Situationen, die für Menschen mit Depressionen sehr schwierig sind. Teil I.
- jpfuetzenreuter2
- 20. Juli
- 3 Min. Lesezeit
Etwas, was wahrscheinlich für viele Menschen mit Depressionen sehr schwierig ist, sind Zusammenkünfte mit Menschen. Mit mehreren Menschen auf recht engem Raum beziehungsweise an einem Tisch sitzend. Wo man quasi nicht entkommen kann und sich nicht unsichtbar machen kann. Klingt irgendwie seltsam, ist aber so. Wie bei Familienfeiern, der Einladung zum Grillen im Sommer oder Zusammenkünften mit der Familie an Weihnachten oder anderen Feiertagen. Handelt es sich nur um meine engere Familie, dann ist es ok für mich. Alle kennen mich sehr gut und wissen über die Situation Bescheid. Handelt es sich beispielsweise um die (deutlich größere) Familie meines Freundes, ist die Situation für mich etwas anders.
Meist geht es ja darum eine entspannte Zeit zu haben, zu reden, sich auszutauschen über das, was es so Neues gibt. Über Arbeit, Hobbys, Sport, Urlaub oder andere Themen. Kommunikation halt. Eigentlich keine große Sache und bevor die Depression Einzug in mein Leben nahm, war das für mich auch absolut nichts, wo ich auch nur ansatzweise drüber nachgedacht hätte. Ich war offen, kommunikativ und meist gut gelaunt.

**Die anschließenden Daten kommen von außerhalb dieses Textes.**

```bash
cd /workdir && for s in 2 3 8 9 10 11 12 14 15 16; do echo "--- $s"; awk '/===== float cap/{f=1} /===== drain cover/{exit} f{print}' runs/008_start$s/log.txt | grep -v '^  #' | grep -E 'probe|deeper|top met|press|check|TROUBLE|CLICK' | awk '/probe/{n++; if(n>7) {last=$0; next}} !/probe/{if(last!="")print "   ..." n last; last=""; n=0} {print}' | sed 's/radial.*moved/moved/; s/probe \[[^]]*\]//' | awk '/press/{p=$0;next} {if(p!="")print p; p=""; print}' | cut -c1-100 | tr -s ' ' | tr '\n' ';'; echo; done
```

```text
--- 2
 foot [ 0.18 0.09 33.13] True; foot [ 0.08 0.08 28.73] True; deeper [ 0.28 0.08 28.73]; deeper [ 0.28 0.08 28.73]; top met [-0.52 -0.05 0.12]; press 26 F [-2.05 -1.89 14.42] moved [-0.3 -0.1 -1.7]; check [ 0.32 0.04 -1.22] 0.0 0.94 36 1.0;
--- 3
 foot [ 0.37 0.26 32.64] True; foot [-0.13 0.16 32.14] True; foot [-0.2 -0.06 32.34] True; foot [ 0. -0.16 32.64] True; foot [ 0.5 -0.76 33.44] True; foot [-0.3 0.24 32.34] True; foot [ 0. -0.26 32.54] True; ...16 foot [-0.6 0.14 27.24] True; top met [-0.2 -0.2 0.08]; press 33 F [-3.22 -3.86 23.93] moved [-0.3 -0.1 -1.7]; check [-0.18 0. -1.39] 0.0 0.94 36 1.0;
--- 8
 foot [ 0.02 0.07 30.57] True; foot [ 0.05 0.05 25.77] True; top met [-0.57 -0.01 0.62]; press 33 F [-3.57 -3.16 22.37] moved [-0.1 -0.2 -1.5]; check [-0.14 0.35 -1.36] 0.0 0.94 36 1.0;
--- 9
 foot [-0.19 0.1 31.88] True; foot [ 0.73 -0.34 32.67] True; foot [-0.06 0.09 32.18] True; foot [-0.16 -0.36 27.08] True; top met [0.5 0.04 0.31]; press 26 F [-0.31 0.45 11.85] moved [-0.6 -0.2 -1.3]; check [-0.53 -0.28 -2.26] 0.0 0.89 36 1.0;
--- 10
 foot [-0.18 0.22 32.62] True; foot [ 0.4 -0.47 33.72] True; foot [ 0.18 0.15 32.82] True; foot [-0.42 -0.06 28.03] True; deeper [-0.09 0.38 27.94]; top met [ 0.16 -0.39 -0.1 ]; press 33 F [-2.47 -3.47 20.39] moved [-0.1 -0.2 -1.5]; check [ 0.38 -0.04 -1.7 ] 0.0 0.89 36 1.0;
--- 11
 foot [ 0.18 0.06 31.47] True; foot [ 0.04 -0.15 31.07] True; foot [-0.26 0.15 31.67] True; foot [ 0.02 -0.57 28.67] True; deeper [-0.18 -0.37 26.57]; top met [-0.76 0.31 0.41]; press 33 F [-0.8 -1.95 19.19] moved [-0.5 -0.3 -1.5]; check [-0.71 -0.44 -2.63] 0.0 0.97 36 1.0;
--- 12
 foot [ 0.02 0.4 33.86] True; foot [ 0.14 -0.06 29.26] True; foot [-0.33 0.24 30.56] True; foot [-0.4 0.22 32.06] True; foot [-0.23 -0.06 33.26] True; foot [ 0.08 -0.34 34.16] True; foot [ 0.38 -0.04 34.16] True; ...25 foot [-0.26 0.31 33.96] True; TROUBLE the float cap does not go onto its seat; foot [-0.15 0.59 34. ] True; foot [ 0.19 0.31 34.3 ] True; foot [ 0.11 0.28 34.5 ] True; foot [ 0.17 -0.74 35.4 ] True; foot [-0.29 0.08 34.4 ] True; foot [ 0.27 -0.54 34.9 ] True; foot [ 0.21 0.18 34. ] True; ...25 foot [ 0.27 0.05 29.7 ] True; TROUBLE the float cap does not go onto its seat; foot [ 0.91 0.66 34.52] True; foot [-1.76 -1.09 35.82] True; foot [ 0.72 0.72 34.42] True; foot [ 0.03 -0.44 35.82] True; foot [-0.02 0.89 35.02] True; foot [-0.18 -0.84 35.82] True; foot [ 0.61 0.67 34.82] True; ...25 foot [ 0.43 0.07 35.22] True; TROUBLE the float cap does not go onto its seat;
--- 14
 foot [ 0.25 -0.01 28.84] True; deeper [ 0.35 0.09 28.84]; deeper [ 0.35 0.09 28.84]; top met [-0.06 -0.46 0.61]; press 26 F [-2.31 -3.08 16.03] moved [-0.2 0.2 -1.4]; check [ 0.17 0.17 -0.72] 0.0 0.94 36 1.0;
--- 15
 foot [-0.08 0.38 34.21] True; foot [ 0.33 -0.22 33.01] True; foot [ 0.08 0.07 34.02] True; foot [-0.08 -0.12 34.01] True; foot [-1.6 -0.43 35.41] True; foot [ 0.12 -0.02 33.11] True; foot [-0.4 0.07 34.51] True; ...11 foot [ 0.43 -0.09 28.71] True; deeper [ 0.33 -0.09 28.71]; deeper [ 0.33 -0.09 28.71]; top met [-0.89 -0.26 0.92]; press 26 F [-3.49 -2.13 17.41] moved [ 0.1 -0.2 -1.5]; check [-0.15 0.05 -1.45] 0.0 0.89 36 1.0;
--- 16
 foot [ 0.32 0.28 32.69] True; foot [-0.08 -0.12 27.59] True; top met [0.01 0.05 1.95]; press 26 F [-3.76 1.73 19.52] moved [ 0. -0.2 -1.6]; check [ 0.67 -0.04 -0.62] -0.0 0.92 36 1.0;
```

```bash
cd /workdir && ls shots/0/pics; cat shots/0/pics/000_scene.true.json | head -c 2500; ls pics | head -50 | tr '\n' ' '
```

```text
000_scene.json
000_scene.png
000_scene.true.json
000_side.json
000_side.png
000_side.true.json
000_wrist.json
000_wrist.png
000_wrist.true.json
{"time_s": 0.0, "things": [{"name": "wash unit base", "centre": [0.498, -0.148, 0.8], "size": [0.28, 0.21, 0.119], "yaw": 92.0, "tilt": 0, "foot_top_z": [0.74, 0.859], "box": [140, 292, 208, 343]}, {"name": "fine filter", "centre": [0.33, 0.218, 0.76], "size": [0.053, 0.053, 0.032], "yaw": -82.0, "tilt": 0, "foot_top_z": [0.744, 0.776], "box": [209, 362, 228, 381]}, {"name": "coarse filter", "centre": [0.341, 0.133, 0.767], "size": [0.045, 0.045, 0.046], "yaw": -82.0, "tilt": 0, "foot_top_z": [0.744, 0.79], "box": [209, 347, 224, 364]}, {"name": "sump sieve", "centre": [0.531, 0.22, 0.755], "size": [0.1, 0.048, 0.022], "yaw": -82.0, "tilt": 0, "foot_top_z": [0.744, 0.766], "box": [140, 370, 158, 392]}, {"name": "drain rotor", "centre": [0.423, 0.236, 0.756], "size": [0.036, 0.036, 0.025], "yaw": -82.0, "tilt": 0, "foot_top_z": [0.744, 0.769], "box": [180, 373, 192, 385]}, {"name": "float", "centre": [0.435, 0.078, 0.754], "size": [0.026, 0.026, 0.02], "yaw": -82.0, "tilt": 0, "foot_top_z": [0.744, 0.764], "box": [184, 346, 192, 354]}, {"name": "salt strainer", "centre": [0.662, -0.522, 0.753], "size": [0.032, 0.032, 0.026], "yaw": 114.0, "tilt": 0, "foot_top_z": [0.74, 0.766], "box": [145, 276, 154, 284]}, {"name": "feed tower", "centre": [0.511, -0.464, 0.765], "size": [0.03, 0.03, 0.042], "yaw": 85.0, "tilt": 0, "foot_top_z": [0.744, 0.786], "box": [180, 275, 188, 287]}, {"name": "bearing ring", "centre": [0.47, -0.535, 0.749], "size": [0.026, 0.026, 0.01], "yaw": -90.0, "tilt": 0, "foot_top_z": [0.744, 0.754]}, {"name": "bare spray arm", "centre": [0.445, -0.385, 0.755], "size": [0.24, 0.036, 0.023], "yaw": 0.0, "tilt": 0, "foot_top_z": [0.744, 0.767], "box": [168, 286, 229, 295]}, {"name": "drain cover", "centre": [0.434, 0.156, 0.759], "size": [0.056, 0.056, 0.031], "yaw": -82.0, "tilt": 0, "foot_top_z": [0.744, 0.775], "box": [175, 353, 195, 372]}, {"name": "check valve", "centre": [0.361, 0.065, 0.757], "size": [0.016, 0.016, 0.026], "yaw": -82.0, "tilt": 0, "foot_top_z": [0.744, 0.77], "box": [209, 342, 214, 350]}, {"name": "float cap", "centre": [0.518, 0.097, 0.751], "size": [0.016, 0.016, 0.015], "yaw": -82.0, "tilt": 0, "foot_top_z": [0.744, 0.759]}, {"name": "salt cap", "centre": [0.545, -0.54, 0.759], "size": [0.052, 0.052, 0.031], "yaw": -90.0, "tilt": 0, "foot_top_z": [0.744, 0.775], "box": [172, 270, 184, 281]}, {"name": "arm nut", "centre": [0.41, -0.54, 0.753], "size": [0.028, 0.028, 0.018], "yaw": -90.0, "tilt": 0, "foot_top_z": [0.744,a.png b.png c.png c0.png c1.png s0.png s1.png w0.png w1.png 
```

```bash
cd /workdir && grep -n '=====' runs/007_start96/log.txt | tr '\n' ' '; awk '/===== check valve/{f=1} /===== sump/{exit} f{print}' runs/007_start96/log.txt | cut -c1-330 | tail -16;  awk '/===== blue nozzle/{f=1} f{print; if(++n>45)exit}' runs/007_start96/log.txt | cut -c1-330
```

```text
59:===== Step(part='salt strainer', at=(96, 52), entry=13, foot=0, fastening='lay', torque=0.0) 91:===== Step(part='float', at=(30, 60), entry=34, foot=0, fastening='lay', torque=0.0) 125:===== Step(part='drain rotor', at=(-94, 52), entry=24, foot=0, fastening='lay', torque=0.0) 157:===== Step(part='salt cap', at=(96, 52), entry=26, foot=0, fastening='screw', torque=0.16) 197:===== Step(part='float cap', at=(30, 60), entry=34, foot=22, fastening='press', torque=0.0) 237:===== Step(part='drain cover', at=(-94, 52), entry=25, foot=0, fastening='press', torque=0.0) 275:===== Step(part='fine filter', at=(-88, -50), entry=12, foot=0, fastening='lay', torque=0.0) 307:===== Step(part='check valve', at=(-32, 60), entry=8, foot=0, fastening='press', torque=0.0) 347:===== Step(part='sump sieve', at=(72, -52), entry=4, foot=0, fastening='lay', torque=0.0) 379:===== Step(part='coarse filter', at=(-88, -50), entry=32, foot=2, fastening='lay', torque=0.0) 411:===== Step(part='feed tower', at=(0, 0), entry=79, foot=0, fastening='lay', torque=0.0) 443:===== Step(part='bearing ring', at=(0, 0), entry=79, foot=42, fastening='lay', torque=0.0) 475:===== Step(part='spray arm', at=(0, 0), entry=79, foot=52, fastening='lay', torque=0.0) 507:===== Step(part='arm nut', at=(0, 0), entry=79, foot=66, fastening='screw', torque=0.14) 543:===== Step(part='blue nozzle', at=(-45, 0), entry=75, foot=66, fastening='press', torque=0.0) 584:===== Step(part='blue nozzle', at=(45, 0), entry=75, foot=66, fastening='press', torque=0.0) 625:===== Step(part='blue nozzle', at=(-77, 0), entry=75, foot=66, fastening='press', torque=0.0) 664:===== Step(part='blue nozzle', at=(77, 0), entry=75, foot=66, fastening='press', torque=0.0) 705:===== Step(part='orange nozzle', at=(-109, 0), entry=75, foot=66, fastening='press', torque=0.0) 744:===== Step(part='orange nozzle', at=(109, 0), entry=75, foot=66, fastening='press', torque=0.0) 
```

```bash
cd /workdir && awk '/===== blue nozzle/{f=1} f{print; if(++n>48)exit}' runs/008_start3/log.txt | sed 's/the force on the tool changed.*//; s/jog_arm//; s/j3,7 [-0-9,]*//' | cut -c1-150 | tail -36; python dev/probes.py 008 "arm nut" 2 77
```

Seit dem sieht es aber anders aus. Ich fühle mich leider bei solchen Zusammenkünften maximal unwohl und bin innerlich total angespannt. Ich fühle mich, als erwarte man von mir, dass ich mich mit den anderen Anwesenden unterhalte, gut drauf bin und halt…normal bin. Normal…?
Normal ist bei mir leider gar nichts mehr. Ich habe an den allermeisten Tagen keine große Lust mich zu unterhalten. Außer mit meinen absolut Engsten. Ich habe generell wenig Lust unter Leuten zu sein. Ich habe auch nichts zu erzählen. In meinem Leben passiert schon sehr lange nichts mehr, worüber ich groß Lust hätte zu reden. Themen wie Depression, Bulimie, plötzliches unerklärliches Weinen, Antriebslosigkeit, Psychotherapie oder regelmäßige Besuche bei meiner Psychiaterin sind halt auch nicht so die Knüller Themen. Viel mehr passiert in meinem Leben aber schon länger nicht mehr.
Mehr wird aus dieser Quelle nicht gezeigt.